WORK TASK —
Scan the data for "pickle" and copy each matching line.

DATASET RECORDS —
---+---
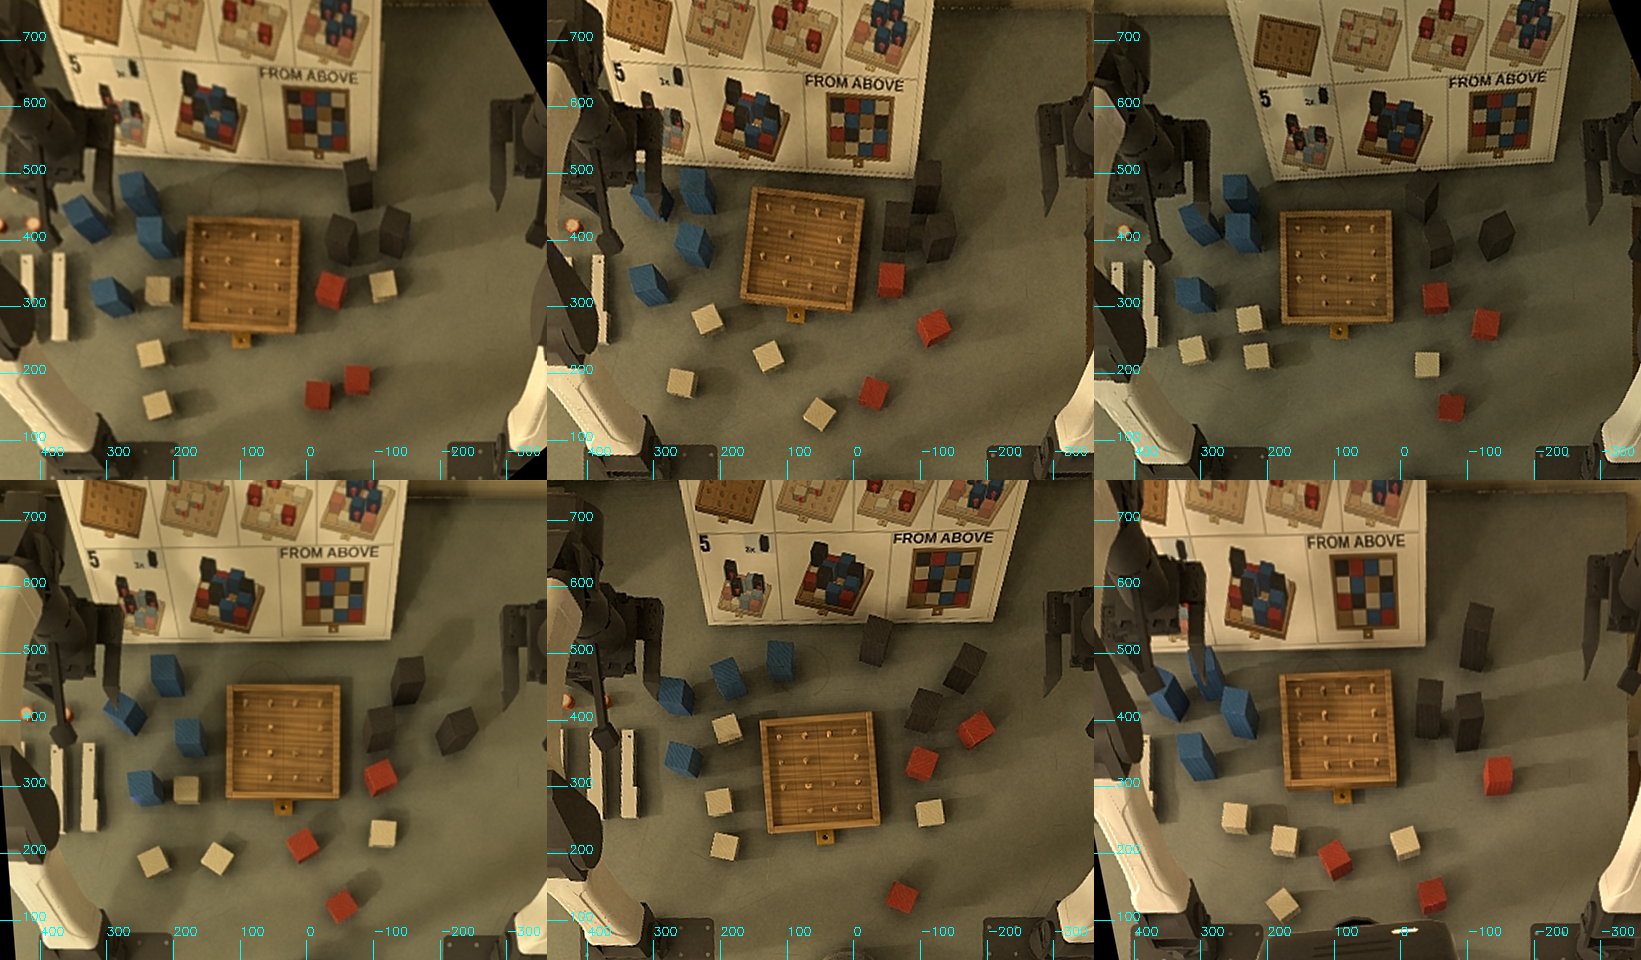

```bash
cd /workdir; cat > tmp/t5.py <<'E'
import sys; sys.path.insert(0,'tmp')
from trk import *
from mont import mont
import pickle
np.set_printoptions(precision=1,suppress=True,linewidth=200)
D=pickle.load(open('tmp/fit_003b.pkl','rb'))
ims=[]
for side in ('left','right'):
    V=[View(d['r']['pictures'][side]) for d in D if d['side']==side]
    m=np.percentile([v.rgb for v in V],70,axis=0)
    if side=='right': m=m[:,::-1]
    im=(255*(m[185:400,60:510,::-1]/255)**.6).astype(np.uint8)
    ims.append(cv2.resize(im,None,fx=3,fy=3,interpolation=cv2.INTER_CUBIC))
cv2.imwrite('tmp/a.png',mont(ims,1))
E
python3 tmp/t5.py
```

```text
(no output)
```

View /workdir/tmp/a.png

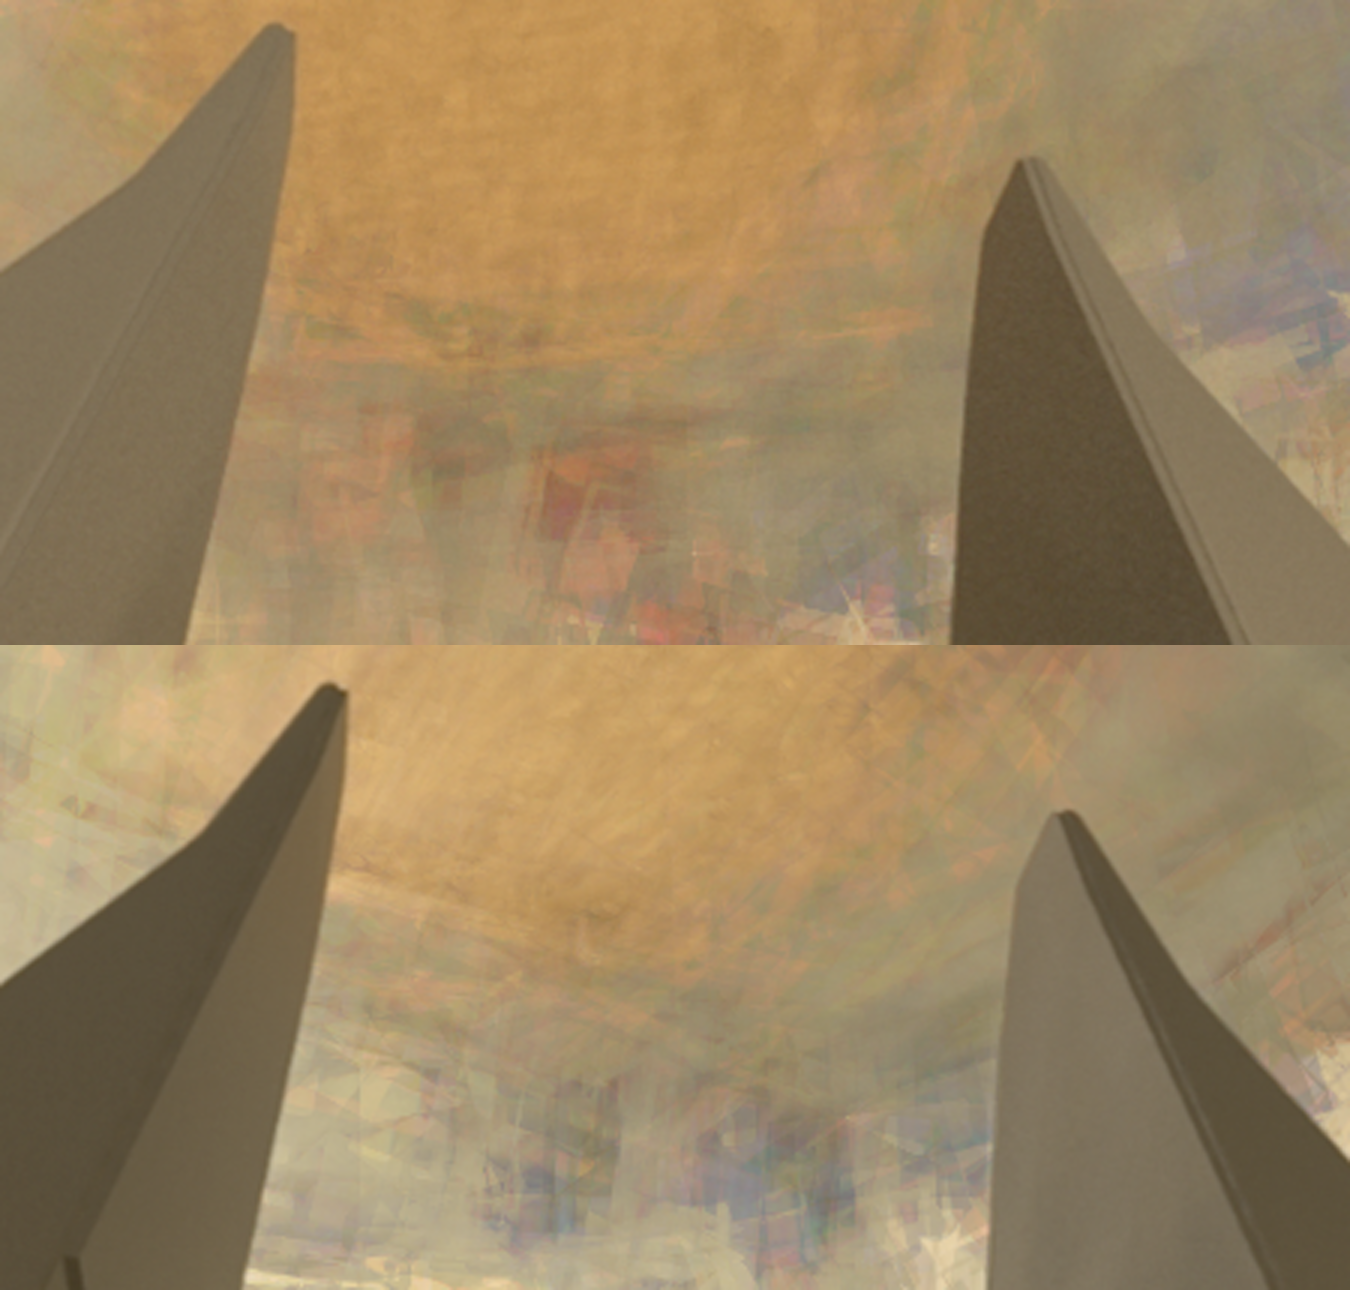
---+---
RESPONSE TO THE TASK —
import pickle
D=pickle.load(open('tmp/fit_003b.pkl','rb'))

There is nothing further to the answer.